Cryptocurrency mining and proof-of-work are at the core of how cryptocurrency works. They require incredibly large computer calculations, typically done on enormous arrays of computers. Though cryptocurrency isn’t physical, residing as part of a blockchain on computers, the creation and organization of crypto does impact the physical world. There are benefits to crypto, but there are also costs.
It’s hard to pin down how much money it takes to mine. But solving the equation to create a new block requires a formidably enormous number of calculations. Each of these calculations takes just a tiny amount of electricity, but together they add up to many kilowatt-hours. According to a report from the University of Cambridge, global mining of Bitcoin uses nearly 140 terawatt-hours of electricity. That’s about 0.5% of global electricity consumed, just for the most prevalent cryptocurrency, and does not account for other digital assets. Ukraine, Uzbekistan, and Nigeria each use a similar amount of electricity nationwide. In the U.S., mining Bitcoin uses at least 32 terawatt hours of electricity annually. That’s nearly triple what our nation’s capital uses, or over half of what New York City uses. More than 50% of the energy used to mine Bitcoin globally is generated sustainably, but even in those cases, the direct problems with increased electricity use are crowding out other consumers, which increases the price, and an extra load on the electric grid, which can require costly upgrades.
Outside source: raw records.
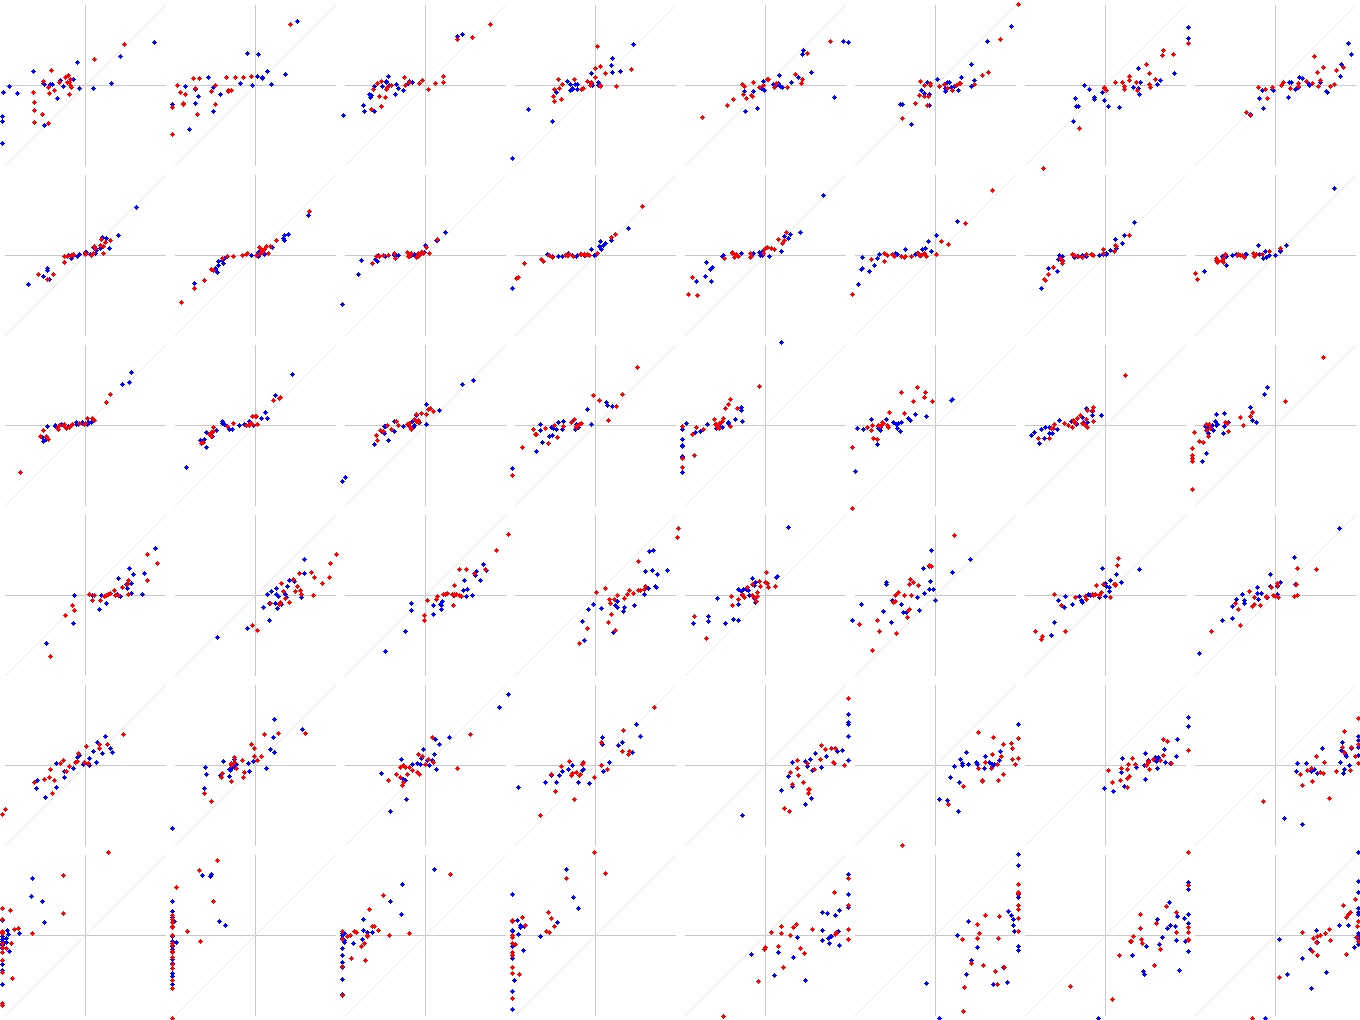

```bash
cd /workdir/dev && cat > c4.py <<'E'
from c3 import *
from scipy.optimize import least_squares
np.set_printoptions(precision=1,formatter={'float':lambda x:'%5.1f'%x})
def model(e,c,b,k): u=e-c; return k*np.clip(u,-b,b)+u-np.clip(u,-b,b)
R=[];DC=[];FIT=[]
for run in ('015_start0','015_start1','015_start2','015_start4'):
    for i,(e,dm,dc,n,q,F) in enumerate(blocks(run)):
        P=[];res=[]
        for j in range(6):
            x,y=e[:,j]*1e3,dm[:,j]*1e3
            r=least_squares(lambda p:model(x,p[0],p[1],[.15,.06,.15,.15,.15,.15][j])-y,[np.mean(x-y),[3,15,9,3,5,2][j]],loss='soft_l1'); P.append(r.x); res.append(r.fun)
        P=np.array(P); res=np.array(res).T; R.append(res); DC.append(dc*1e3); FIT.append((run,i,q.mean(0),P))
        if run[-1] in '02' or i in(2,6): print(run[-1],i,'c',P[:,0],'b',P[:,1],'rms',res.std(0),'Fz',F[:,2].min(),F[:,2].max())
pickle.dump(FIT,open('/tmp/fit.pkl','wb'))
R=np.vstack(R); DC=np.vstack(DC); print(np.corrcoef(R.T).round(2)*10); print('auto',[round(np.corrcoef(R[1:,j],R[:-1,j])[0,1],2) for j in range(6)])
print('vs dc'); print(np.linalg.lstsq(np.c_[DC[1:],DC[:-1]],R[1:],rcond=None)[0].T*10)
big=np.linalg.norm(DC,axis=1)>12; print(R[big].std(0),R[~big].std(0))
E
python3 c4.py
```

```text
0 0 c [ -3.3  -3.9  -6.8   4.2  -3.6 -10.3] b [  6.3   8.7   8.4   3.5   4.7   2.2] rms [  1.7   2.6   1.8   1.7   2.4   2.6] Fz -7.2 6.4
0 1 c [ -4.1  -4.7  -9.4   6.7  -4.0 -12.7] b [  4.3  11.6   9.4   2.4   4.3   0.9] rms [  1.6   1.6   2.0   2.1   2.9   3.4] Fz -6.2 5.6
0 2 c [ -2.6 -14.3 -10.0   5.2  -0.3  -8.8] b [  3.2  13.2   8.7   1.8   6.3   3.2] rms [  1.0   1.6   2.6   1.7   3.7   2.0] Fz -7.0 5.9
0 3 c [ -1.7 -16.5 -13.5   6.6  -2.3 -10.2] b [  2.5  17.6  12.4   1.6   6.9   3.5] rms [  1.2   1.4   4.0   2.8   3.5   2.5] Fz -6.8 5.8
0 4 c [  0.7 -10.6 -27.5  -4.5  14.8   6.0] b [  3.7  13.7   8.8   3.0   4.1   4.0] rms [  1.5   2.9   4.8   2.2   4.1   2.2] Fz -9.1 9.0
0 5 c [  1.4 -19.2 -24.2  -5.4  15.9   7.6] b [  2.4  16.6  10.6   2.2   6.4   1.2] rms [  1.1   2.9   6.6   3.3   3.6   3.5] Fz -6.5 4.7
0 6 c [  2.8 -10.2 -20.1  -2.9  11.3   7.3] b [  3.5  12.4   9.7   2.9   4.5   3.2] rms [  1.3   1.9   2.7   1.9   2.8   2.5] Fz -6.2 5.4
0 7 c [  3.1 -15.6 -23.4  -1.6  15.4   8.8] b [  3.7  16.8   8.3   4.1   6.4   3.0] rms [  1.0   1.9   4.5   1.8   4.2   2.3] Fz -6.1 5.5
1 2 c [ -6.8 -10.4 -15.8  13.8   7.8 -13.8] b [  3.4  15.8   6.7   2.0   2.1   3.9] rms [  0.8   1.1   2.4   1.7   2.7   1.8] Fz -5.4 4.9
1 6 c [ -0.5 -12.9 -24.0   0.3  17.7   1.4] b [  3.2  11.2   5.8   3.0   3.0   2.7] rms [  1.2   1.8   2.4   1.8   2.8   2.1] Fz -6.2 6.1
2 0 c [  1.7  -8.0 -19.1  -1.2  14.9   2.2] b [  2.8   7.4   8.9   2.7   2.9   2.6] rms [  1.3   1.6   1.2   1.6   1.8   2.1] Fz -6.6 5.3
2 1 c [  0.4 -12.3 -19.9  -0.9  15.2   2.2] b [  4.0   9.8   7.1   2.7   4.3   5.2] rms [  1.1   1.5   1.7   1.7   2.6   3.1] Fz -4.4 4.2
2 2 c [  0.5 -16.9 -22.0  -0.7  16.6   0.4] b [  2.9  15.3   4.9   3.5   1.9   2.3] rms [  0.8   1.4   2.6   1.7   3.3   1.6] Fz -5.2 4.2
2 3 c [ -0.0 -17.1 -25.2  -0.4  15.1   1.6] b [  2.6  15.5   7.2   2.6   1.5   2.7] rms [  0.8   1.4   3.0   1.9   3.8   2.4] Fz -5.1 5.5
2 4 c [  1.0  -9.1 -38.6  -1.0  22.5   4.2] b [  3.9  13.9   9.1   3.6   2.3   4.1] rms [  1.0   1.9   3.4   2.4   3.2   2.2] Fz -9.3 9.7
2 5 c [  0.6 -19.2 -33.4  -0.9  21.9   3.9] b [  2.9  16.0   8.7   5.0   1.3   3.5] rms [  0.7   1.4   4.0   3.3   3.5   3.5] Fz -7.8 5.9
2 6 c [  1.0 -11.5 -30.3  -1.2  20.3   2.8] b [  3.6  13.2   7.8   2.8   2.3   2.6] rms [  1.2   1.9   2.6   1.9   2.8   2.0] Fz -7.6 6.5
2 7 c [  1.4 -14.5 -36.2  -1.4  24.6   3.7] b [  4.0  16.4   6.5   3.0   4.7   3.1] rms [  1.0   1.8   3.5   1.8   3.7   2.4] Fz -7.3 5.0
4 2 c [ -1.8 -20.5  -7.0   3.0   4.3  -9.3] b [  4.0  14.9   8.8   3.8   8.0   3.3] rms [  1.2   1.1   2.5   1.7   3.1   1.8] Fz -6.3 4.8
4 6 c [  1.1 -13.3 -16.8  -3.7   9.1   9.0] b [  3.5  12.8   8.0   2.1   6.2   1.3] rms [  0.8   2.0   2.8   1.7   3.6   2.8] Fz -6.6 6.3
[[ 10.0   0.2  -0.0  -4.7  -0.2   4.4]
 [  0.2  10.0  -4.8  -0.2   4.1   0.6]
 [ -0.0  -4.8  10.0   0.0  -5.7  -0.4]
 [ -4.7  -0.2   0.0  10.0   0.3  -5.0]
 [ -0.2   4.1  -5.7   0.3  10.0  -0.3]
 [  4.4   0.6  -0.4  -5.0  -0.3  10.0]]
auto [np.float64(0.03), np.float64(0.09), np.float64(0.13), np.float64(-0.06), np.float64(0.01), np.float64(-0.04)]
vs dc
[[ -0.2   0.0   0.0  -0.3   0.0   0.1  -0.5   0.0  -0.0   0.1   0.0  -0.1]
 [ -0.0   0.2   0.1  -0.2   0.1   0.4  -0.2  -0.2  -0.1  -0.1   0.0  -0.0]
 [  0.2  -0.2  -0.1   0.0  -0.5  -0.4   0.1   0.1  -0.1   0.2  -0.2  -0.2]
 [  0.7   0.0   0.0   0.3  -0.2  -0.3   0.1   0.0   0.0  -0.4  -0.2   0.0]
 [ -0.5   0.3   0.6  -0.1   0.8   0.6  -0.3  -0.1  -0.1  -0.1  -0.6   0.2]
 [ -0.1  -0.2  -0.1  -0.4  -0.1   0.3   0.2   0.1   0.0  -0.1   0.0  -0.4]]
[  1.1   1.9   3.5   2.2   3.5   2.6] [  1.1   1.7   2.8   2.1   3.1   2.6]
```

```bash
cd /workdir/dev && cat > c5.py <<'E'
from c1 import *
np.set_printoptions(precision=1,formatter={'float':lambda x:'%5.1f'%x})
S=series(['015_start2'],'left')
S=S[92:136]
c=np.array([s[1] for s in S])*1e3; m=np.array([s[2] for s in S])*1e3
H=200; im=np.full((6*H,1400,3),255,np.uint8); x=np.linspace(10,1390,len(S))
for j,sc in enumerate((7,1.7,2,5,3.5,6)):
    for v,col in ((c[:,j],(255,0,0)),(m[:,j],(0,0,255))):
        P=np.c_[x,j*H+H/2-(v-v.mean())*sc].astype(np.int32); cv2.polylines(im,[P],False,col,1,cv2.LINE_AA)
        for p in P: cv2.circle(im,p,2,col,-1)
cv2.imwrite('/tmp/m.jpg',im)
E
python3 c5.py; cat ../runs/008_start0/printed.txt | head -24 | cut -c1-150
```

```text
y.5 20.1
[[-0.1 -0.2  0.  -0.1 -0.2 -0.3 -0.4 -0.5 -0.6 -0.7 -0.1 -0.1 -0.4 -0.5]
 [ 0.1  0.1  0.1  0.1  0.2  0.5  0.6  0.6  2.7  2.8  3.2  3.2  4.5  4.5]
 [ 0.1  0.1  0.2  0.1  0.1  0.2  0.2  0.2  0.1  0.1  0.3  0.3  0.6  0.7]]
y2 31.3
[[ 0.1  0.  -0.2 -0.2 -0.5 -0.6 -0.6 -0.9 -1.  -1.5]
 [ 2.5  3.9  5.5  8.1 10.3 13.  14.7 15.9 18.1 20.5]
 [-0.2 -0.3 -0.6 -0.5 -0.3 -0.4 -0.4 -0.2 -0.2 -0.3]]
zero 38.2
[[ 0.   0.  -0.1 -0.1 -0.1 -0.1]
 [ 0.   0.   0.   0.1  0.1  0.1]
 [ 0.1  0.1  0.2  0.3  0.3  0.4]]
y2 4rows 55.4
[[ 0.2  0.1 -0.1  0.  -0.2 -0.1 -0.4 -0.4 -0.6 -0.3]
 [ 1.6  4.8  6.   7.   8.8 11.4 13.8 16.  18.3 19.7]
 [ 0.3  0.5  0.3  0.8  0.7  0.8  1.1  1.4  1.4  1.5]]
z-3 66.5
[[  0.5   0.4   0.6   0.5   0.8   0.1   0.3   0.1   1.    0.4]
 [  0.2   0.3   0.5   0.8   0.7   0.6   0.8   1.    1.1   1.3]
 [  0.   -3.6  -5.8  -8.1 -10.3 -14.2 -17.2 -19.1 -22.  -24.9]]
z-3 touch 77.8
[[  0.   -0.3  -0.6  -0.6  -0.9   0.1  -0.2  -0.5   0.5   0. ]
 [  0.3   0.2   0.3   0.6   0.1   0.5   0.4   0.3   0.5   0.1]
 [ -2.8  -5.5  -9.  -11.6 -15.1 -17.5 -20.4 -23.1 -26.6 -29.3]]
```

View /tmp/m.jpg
Indirectly, globally mining Bitcoin emits 114 million tons of carbon dioxide annually. One study suggests that completing just one Bitcoin transaction creates the same amount of greenhouse gas as a mid-sized car driving 1,200 miles. Particulate Matter 2.5 (PM2.5) is also a byproduct of producing electricity for mining crypto. 1.9 million Americans have been exposed to excess PM2.5 due to this mining, increasing asthma and other respiratory symptoms. A 2022 article by Jones et al. notes that “…on average, each $1 in BTC market value created was responsible for $0.35 in global climate damages, which as a share of market value is in the range between beef production and crude oil burned as gasoline, and an order-of-magnitude higher than wind and solar power.”
Global water used by mining Bitcoin in 2020-2021 reached a shocking 1.65 km3. This is enough to fill over 600,000 Olympic-sized swimming pools. Land use for the computational power of mining was over 700 square miles, nearly three times the size of Chicago. The e-waste generated by mining Bitcoin exceeds 30,000 tons per year.